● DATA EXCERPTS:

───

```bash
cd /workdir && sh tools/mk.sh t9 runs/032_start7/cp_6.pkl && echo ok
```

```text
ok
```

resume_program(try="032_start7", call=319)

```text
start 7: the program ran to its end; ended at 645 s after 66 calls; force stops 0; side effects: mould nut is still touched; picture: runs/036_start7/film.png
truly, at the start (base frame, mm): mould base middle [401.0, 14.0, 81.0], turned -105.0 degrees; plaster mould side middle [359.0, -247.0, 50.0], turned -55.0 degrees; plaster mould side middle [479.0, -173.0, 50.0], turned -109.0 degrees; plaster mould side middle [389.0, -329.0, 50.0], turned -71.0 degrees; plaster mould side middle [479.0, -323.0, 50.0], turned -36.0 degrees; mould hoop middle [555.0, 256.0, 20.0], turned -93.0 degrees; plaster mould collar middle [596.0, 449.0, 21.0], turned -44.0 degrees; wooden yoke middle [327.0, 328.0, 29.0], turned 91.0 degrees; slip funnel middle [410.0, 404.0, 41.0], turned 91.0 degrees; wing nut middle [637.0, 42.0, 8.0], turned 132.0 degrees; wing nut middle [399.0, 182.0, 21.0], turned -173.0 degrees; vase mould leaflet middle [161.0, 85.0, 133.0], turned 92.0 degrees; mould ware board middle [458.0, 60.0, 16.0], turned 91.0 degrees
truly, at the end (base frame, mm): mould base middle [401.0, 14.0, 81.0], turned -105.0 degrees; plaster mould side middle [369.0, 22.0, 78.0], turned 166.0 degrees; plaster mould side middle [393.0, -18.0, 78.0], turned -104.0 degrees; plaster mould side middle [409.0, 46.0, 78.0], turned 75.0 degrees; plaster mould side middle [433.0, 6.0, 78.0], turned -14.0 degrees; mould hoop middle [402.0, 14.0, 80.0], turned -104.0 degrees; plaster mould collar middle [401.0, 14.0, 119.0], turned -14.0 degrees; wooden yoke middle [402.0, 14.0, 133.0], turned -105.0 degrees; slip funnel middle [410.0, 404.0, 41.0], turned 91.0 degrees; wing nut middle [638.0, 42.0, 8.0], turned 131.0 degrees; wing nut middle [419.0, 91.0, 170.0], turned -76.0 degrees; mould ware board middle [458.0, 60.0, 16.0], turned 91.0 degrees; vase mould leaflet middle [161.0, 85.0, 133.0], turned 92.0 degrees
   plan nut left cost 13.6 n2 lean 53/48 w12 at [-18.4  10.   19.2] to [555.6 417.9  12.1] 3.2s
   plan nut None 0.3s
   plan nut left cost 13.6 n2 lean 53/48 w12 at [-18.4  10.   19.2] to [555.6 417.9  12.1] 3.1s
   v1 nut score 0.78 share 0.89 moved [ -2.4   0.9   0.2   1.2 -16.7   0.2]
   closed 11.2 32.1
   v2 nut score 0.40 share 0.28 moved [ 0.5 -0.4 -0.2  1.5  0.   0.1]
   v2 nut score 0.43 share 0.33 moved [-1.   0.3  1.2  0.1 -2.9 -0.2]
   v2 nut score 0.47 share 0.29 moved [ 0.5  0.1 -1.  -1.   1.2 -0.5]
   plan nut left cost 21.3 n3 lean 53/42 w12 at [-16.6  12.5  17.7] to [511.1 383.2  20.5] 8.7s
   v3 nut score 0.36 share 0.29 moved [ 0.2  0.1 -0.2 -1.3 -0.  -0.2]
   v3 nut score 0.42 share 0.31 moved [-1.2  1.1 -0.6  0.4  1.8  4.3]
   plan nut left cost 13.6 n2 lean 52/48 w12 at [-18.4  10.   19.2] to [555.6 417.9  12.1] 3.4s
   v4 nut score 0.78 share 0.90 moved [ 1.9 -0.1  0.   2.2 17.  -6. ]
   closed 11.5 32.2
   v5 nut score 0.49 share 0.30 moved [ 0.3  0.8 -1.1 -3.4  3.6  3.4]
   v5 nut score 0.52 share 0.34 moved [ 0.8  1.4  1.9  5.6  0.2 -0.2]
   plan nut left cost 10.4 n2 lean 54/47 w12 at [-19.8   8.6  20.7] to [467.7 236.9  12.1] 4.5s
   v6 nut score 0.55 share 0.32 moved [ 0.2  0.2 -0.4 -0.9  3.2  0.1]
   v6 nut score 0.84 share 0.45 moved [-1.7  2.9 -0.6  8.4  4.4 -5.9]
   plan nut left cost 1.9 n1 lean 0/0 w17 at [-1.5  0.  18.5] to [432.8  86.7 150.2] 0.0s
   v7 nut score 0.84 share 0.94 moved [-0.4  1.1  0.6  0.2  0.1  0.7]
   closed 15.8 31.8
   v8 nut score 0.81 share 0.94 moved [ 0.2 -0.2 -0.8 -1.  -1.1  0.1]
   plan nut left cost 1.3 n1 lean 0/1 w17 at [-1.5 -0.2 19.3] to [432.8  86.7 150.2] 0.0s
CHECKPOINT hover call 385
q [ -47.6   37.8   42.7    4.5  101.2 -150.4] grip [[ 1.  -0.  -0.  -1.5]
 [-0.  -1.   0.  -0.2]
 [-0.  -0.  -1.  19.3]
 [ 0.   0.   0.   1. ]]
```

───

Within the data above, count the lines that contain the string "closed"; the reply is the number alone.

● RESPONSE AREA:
3